“Presa ou livre, continuarei lutando”, declarou a comandante guerrilheira sandinista Dora María Téllez, após mais de quatro horas de enfrentamento ao juiz orteguista Ángel Jancarlos Fernández González.
Dora Téllez, uma das mais destacadas combatentes da vitoriosa luta contra a ditadura sanguinária de Anastasio Somoza, manteve sua altivez diante de um julgamento realizado dentro de uma das celas do cárcere onde é mantida desde 13 de junho de 2021. A comandante denunciou a violação de seus direitos por mais de sete meses de reclusão, privando-a de entrevistas com seus advogados, visitas familiares, leitura, submetendo-a a condições desumanas de isolamento e frio.
“Nem Daniel Ortega, nem Rosario Murillo [esposa do ditador e sua vice] são o Estado da Nicarágua.
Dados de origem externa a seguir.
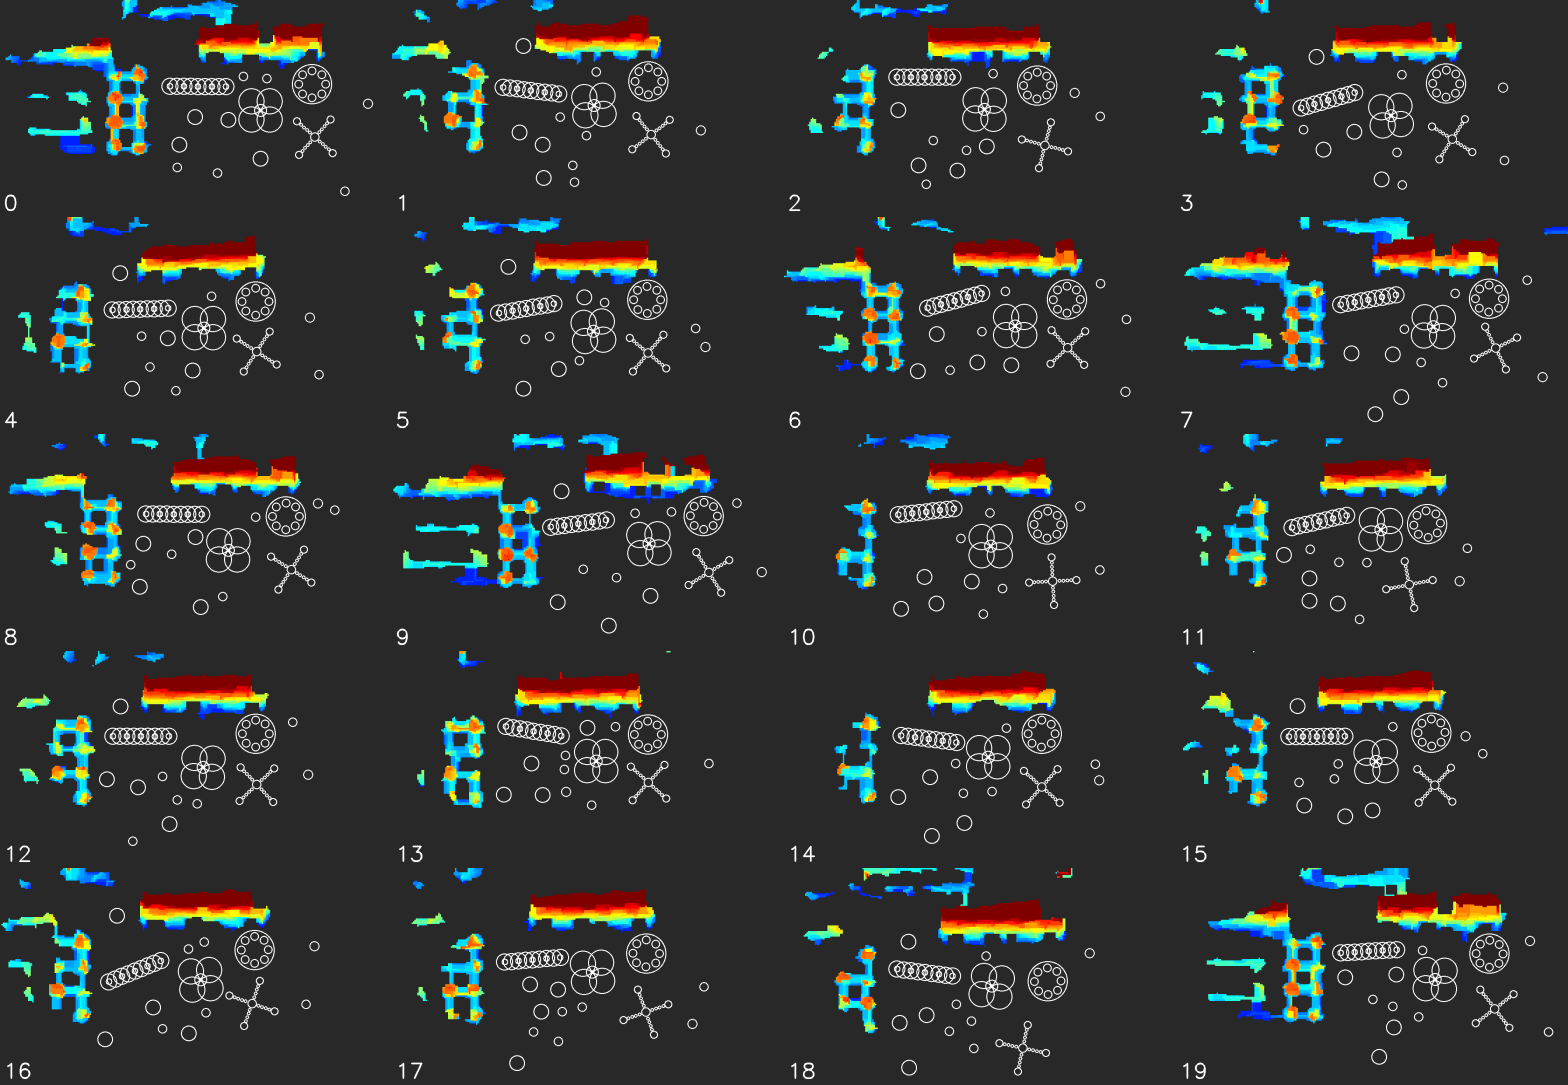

Esta é uma República, e não uma monarquia”, proclamou diante do inquisidor ditatorial, ressaltando que o Estado da Nicarágua não deve ser confundido com a pessoa de Daniel Ortega.
Ao final das quatro horas de uma corte de farsa, o Juiz do 4º Distrito Penal de Manágua, proferiu uma sentença de “culpabilidade” contra a ex-guerrilheira e a declarou “inabilitada” politicamente.
A organização Unidade de Defesa Jurídica (UDJ), informou que “emite-se um veredicto de culpabilidade contra a presa política Dora María Téllez”.
Sua sentença seria resultado de “minar a integridade nacional” e o “Ministério Público pede 15 anos de prisão mais a inabilitação para o exercício de cargos públicos”, assinala o comunicado da UDJ.
O regime de Ortega, através da procuradoria, usou a acusação de “conspiração” para levar Dora, junto com Ana Margarita Vijil, membros da UNAMOS, ex-Movimento Sandinista de Renovação (MRS), a julgamento.
Ambas foram presas em 13 de junho de 2021, no mesmo dia que a Polícia prendeu toda a diretoria da União Democrática Renovadora (UNAMOS), organização que surgiu após a extinção do partido Movimento de Renovação Sandinista (MRS), grupo que aglutinou sandinistas históricos, intelectuais e ativistas de esquerda, opositores a Ortega.
Desde essa data, Téllez permanece isolada numa cela da chamada Direção de Auxílio Judicial (DAJ), um centro de detenção preventiva para “interrogatórios”, mas onde são praticadas diversas formas de tortura, segundo denúncias dos familiares dos presos políticos e do Centro Nicaraguense de Direitos Humanos.
A acusação de “conspirar contra a integridade e soberania nacional”, é a mesma aplicada a mais de 56 pessoas entre ativistas, feministas, líderes universitários, jornalistas e dirigentes políticos, em base a uma lei aprovada pelo orteguismo em Dezembro de 2020 contra opositores. Esse foi o mesmo instrumento aplicado para prender também nada menos de sete pré-candidatos presidenciais, apenas meses antes da eleição de fachada de novembro último.
A Comandante Téllez foi uma das principais guerrilheiras na luta da Frente Sandinista de Libertação Nacional (FSLN) contra a ditadura de Anastasio Somoza nos anos 70. Ela comandou importantes operações de guerrilha, como a ocupação do Congresso Nacional em agosto de 1978 – que conseguiu a libertação de mais de 50 presos políticos do somozismo – e a ocupação sandinista da cidade de León, a primeira a declarar o triunfo sandinista em 1979. No governo revolucionário foi Ministra de Saúde. Téllez saiu da FSLN em 1995, questionando às práticas reacionárias do setor orteguista dentro do partido, e fundou o MRS.
Hoje, Téllez é uma dos 173 presos políticos do regime Ortega-Murillo.